The results of the tool analysis is a good indication of which tools to experiment with for foundational ontology alignment in general. However, they found less than a third of the actual alignments at this stage, and therefore it is still vital to perform manual alignment for foundational ontologies. The tools also did not generate subsumption relations for any of the alignments, but this could perhaps be an extension to the basic idea of LogMap by means of another call to the reasoner. One could investigate whether Optima is useful to identify accurate alignments among the larger foundational ontologies SUMO [17] and YAMATO [18].

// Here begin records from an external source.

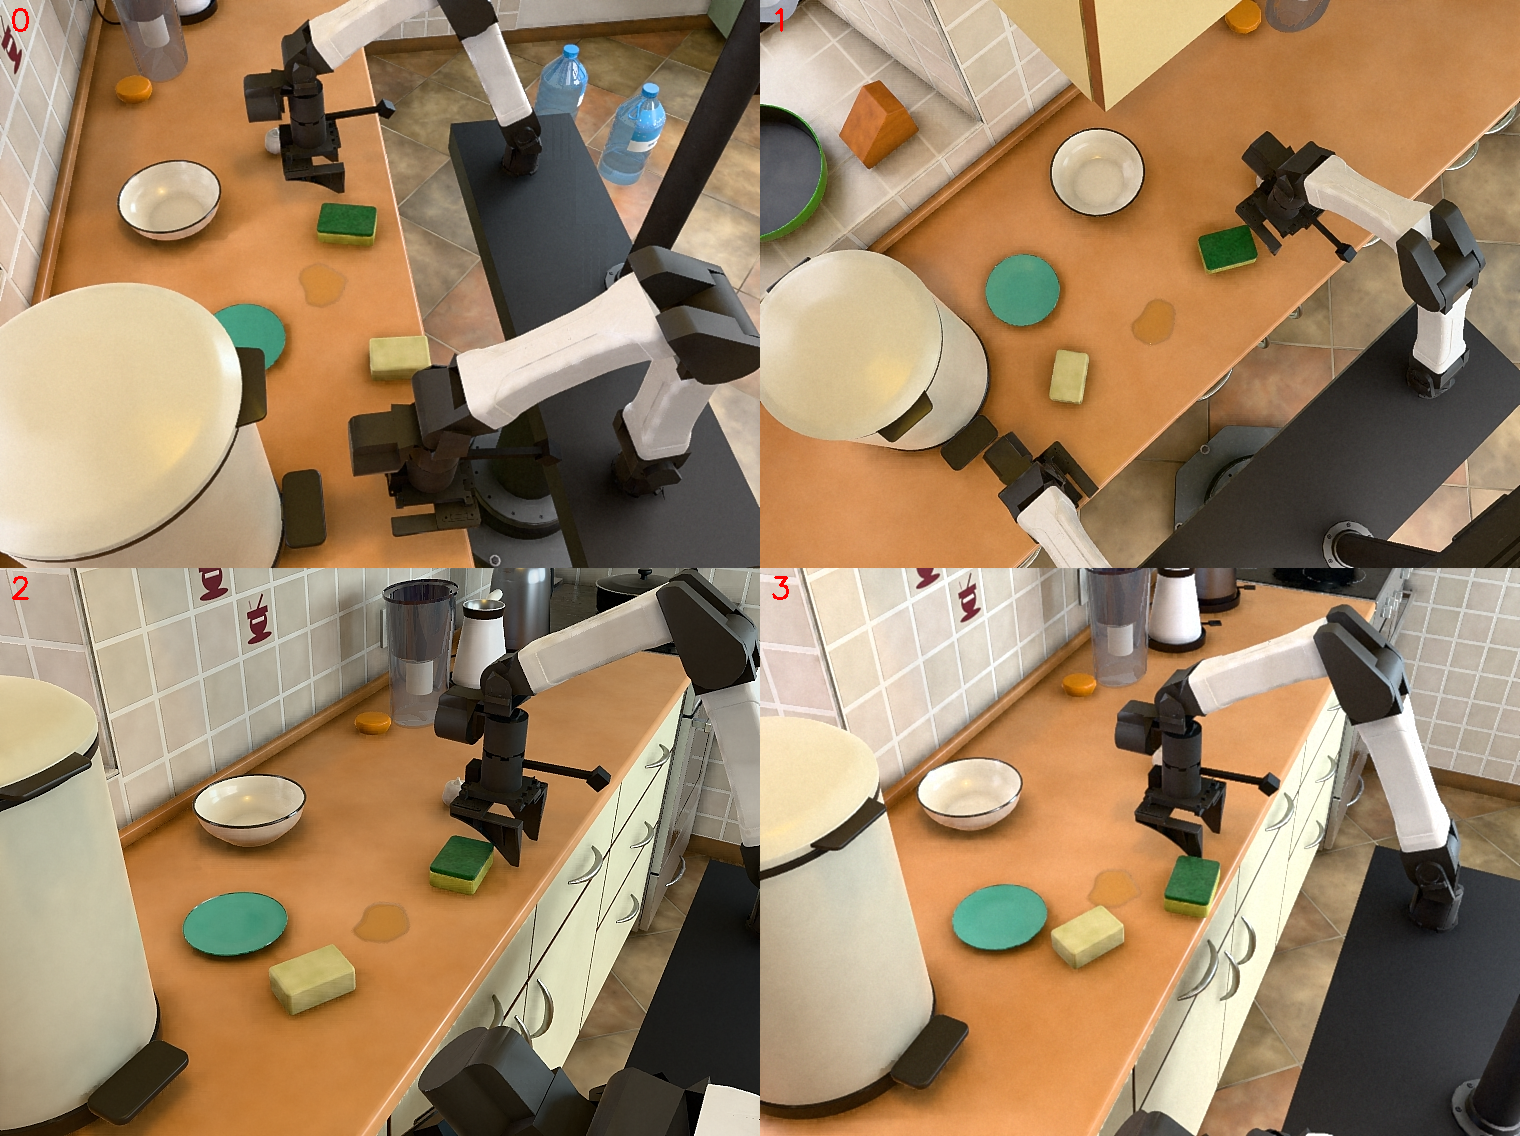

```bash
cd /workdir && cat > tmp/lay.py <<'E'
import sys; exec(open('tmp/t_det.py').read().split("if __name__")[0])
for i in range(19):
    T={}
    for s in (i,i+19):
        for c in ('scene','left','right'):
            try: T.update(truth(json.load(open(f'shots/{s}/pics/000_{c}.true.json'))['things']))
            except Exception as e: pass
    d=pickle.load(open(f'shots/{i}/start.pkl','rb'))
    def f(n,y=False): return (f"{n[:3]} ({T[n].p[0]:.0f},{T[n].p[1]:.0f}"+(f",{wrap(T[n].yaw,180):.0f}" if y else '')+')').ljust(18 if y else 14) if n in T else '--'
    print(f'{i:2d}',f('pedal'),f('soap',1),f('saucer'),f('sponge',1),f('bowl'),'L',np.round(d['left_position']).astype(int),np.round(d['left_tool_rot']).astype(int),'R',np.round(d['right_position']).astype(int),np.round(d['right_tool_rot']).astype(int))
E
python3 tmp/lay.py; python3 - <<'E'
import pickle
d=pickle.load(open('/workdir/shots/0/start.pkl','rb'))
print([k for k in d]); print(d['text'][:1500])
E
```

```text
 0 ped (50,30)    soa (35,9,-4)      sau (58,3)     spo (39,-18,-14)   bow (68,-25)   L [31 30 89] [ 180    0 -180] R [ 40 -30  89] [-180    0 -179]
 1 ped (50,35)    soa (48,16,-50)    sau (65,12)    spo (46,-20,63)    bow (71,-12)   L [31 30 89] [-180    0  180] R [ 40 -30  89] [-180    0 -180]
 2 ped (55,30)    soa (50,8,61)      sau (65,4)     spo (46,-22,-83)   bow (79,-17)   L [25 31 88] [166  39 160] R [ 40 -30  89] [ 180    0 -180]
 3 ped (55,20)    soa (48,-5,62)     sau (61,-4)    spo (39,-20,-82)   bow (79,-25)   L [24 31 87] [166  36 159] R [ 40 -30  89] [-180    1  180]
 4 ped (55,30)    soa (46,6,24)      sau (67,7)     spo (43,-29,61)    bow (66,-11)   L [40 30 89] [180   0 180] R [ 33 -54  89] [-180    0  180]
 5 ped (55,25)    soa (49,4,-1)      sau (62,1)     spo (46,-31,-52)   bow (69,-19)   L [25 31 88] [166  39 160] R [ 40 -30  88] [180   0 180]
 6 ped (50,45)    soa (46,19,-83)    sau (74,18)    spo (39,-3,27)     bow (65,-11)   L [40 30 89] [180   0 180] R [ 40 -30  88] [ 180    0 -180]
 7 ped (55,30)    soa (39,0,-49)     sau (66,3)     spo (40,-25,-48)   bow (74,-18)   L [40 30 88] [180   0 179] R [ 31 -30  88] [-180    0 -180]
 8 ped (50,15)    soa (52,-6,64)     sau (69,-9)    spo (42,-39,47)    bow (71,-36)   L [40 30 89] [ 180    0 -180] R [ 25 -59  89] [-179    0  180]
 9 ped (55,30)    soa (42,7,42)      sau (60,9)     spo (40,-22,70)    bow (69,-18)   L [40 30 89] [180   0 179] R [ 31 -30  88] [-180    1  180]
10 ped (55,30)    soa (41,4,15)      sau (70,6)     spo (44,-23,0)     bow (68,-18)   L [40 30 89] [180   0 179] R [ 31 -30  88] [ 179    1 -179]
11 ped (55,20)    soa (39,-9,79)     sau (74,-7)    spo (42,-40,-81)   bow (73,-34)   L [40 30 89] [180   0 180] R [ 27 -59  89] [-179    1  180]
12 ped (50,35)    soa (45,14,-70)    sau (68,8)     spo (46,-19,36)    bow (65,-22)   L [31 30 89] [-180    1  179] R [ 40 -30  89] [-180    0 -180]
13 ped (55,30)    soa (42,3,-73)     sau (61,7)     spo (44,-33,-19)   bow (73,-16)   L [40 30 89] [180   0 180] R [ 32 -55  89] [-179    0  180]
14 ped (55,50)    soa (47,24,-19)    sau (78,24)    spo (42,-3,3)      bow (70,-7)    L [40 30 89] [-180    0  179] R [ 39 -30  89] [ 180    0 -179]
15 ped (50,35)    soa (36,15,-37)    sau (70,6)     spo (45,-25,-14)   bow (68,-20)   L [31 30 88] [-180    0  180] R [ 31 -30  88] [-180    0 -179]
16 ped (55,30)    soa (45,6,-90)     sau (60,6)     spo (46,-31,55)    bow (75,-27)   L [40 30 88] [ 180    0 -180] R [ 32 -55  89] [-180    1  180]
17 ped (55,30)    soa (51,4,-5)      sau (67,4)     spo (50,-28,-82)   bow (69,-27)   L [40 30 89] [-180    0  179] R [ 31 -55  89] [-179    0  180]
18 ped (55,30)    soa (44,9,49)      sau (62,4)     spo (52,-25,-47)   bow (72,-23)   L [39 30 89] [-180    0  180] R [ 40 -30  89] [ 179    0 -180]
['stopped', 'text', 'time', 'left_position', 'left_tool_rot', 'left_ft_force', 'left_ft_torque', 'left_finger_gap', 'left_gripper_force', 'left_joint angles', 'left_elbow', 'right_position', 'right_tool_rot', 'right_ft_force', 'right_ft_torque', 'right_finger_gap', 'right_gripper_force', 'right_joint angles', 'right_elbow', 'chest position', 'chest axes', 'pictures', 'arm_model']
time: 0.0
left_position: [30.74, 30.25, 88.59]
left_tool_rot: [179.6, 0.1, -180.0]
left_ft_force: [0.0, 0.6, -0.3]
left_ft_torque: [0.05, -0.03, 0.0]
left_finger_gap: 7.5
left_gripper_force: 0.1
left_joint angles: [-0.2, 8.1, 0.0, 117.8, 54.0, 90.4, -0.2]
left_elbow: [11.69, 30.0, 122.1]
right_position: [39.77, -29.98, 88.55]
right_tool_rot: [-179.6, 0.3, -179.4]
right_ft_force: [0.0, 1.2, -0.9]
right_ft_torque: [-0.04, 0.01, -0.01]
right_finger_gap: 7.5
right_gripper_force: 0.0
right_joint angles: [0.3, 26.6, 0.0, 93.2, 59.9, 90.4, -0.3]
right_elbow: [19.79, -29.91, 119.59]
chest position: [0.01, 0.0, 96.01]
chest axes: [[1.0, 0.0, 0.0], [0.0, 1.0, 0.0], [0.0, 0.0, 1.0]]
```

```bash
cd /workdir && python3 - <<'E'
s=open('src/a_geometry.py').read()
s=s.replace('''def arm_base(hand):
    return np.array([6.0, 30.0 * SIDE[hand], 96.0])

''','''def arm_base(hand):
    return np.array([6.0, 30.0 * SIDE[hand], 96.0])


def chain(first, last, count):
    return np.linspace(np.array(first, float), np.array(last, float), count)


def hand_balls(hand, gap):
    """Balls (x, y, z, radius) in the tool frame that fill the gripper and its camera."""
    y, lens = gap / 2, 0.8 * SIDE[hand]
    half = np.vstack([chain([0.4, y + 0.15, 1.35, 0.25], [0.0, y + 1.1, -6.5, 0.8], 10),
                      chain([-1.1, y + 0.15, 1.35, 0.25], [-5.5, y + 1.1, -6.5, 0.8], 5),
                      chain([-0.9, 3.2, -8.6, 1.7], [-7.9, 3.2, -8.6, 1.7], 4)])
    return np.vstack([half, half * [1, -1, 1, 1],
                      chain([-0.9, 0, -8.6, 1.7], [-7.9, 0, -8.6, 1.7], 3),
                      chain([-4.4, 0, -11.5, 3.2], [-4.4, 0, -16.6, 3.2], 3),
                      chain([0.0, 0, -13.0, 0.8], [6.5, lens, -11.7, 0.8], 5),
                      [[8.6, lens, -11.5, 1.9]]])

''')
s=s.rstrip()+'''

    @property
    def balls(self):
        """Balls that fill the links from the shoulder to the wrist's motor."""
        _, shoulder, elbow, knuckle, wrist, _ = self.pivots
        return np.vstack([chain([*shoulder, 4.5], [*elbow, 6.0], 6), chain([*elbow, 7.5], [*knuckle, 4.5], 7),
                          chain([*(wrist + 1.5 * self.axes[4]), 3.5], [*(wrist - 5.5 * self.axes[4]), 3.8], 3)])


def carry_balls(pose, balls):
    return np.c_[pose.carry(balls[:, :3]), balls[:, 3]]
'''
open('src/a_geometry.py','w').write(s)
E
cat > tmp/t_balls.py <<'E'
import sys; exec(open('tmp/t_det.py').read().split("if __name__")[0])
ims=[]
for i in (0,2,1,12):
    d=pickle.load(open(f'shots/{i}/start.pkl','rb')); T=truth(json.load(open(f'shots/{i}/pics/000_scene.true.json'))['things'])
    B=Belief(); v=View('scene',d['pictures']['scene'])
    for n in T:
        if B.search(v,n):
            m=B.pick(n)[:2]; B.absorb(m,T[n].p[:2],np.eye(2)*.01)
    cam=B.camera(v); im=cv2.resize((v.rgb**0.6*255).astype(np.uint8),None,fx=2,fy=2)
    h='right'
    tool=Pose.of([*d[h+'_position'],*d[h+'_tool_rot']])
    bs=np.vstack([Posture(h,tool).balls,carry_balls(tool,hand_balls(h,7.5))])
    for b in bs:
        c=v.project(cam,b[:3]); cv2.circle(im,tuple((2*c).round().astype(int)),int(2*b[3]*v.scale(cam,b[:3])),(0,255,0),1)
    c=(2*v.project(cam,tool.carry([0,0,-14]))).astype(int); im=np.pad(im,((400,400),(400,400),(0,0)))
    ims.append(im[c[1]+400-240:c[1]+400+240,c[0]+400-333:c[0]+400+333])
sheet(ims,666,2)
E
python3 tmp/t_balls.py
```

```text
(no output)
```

On a positive note, the systematised list of issues now can be taken up by ontologists. While some of the inconsistencies found are quite elaborate, others should be easier to resolve both ontologically (philosophically) and where in the ontology the entity is positioned; e.g., the notion of a mathematical Set is fairly well investigated already, and likewise the different theories of parthood. As such, the results presented here provide a solid foundation for ample ontological investigations. From an engineering viewpoint and in case of urgent need for interoperability, one could take a quite different strategy: OWL 2 EL does not have negation, and therefore it should be possible to assert more mappings between the OWL 2 EL modules of the foundational ontologies. Whether that is the best strategy is a different matter, and it does not take away the substantial list for which there was no transitivity due to ‘missing’ entities. In any case, we now know that some mappings are possible, hence, also some foundational ontology interoperability.

7 Conclusion

The foundational ontologies DOLCE, BFO, and GFO were pairwise aligned and mapped. They were aligned manually, which served as the ‘gold standard’, and with the aid of seven alignment tools. The accuracy and percentage of alignment found were compared, where LogMap had the highest accuracy with 94 % and HotMatch and Hertuda as close second, and YAM++ found the most correct alignments (31 % of the total manual alignments among the three main ontologies (75)). The evaluation of the tools indicated that the algorithms currently implemented by the tools are not well-suited for foundational ontology mediation. Declaring the correspondences in all ontology files based on its 85 alignments resulted in only 43 mappings, with the remaining 42 causing logical inconsistencies. The inconsistencies are due primarily to differences in their respective hierarchical structure with conflicting axioms, such as complement and disjointness, and incompatible domain and range restriction. On closer inspection, some inconsistencies may be resolved using subsumption or making them sibling classes.

Future research includes mapping other foundational ontologies, adding subsumption mappings, and evaluating the current alignments with the foundational ontology developers. We also aim to implement a facility for community input on the alignments and mappings, which could to be facilitated via the foundational ontology library that is available online at http://www.thezfiles.co.za/ROMULUS/. ROMULUS [19] is the first online repository of machine- processable, modularised, aligned, and logic-based merged foundational ontologies. It encompasses the typical repository functions e.g., online browsing, metadata, downloadable resources as well as specific tools for foundational ontologies such as a foundational ontology recommender, ontology modules for easier reuse, and a ontology mediation outputs (alignment, mapping, merging) among the BFO, GFO and DOLCE foundational ontologies.